Но что-то её беспокоило. Эти слова Доры Захаровны о Степане Кузьмиче. Может быть, она, как точный диагност, разглядела в Степане Кузьмиче что-то такое, что не увидела сама Люба? И дело обстояло совсем не так, как она думала. Правда, ей всегда претили его умильная улыбка, слащавость речей и тонкий ласковый певучий тенорок… Нет, не надо так думать. Плохо так думать о старике, который из последних сил…
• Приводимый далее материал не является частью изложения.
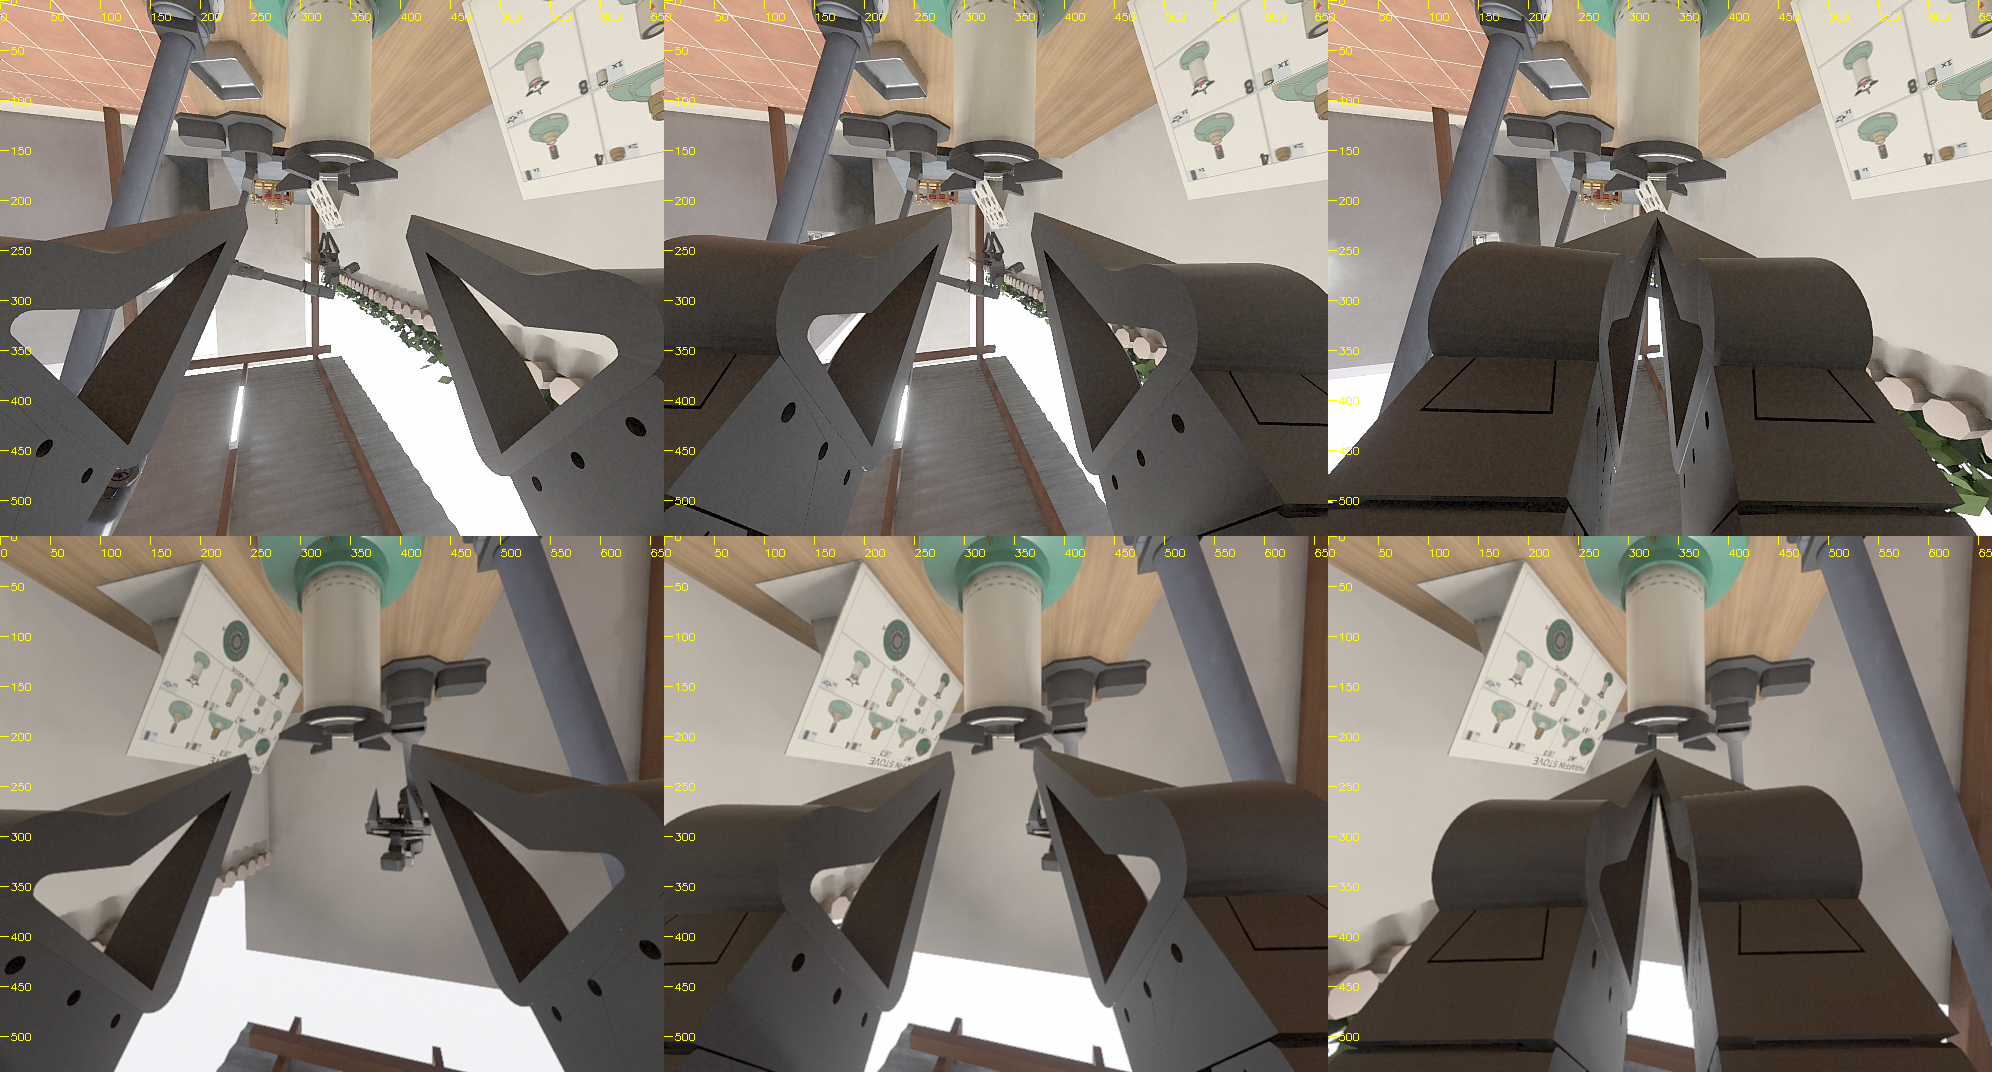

– Ну?! – встретила Любу Елизавета Ивановна. – Каков диагноз? Тебе удалось закинуть удочку о мухе? Нет? Так-так. Молоко забыла купить? Я так и знала. Катерина с Петюней в школе на предновогодней репетиции. До Нового года ещё далеко. Врёт, конечно.
Тяжело вздохнув, она удалилась в свою комнату и включила телевизор. Передавали футбольный матч. Елизавета Ивановна была фанаткой «Спартака».
Телефон был свободен, и Люба наугад позвонила Эдику. Удача! Он оказался дома.
– Любка, я по тебе соскучился, можешь приехать сейчас? Нет? Завтра с утра? Нет, лучше к двенадцати. Я как раз закончу статейку, и ты мне её отредактируешь. И переведёшь на английский. Хотя нет, не сможешь. Забыл, что в науке ты ничего не смыслишь. Сам справлюсь, а ты посмотришь стиль. Еда есть. Может быть, антоновку на рынке купишь… Она долго держится, до зимы… Буду ждать! Тогда в час дня. В понедельник утром от меня поедешь на работу. Договорились.
Степан Кузьмич позвонил в середине недели утром. Люба уже была на работе. Степан Кузьмич плачущим голосом просил её приехать срочно, сбивчиво объяснил, что тётя Мура совсем не слушается, кричит, скандалит, ничего не ест, посуду бьёт, сколько своих игрушек перебила…
– Зовёт тебя, Любаша. Сестра уже три дня ходит, Мусеньке полегче, только стала хулиганить… Не спит. Ничего не вези.
Отпросившись у завсектором, Люба поехала к старухе.
В комнате ничего не изменилось. Было так же темно, грязно и душно. Пахло лекарствами и спиртом. Тётя Мура её ждала. Она схватила Любу за руки и велела ей сесть поближе.
– Раздвинь шторы. Просила его, он делает вид, что не слышит, – тётя Мура говорила тихо, с усилием. – Я теперь говорю шёпотом.
– Тётя Мурочка, я могу приехать в выходной и сделать уборку, если вы не против, – само собой вырвалось у Любы. – И вас искупать…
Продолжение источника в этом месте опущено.